Although I didn't read each and every comment to this article I'm pretty sure the one thing that was not mentioned is: I/you/we use a KVM-switch because we have only so much space on the desk and do not want to have every system running simultaneously.
No, seriously, I use a KVM for some time now and the MAIN REASON I bought one was to have only 1 keyboard/mouse for my windows and my linux system (laptops, btw).
Recently I switched from linux to mac and everything is still fine.
And I do not have to waste precious energy for a system that is only online to share the keyboard/mouse.
But: if you are using 2 or more systems simultaneously all the time, the software solutions might be better. If the host system never crashes ...
Butter: I still love my KVM.
I love share mouse! Thanks for the other things worth looking up. Anything that works with Linux OS is awesome - we have it way better than Windows users.

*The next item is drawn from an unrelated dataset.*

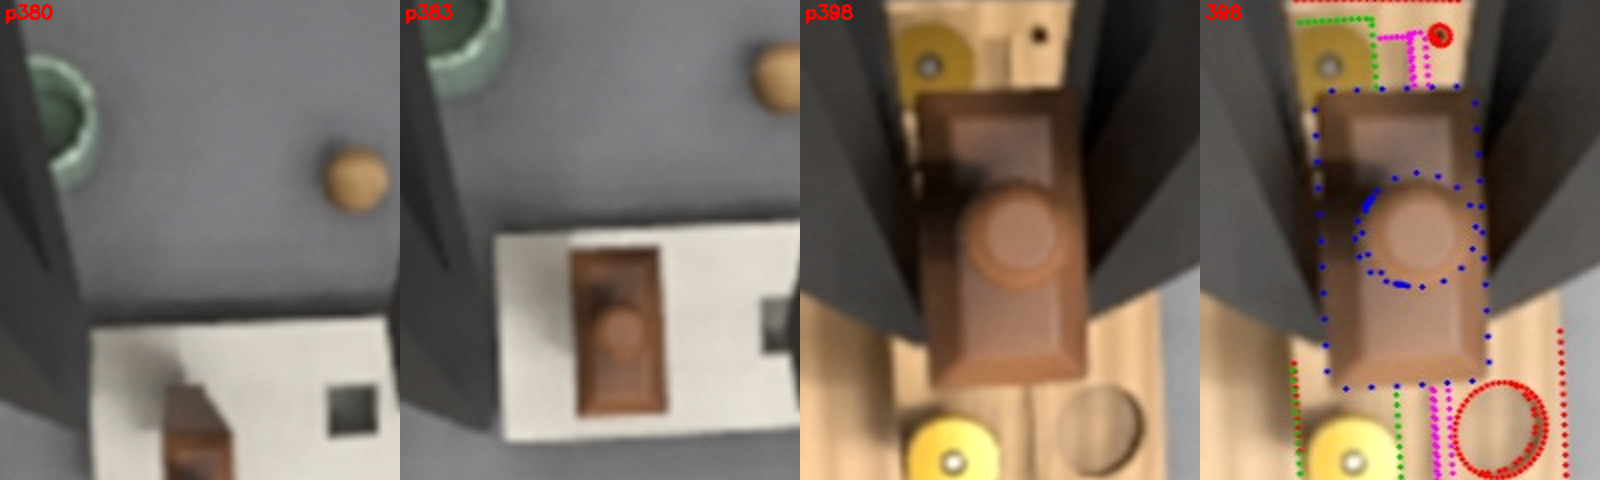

Oh my goodness! Sharemouse is awesome!!! Thank you!!!!!!! I just got my new computer set up last night - what a timely post!
No mention of stardock multiplicity???? (Now under a different company name). Multiplicity puts all these to shame.
Can any of these handle switching from a desktop with monitor connected to it to a laptop but then being able to use the monitor also with the laptop?
I have been using microsoft mouse without borders for ages why havent you got this on the list its so simple a monkey could operate it
Hi, Is there any program which will allow me to share keyboard and mouse with laptop and desktop connected to different networks in my office. The laptop uses Wi-Fi while the desktop is connected to LAN and I don't have admin rights on desktop.
again mouse without borders, aslong as you have the same pass key setup you should be good. can share files also
What's the name of keyboard?
The mouse is by far the least of the problems that need a kvm to address... the monitor is by far a bigger one. Now, if these solutions would let you 'grab and pull' the other desktop onto the monitor then that might work, but that's not an easy thing in software.
Also, one of the main reasons I use a kvm is to switch between 'my machine' and my work laptop, which is on the work VPN ... so any solution that just looks on the local network doesn't help.
Interesting stuff though, can see how it might help some people.
Agreed...I had tried all of these and a VPN makes the solution unworkable....for my purposes a way
Major flaw in all mentioned software is need for monitors on all machines.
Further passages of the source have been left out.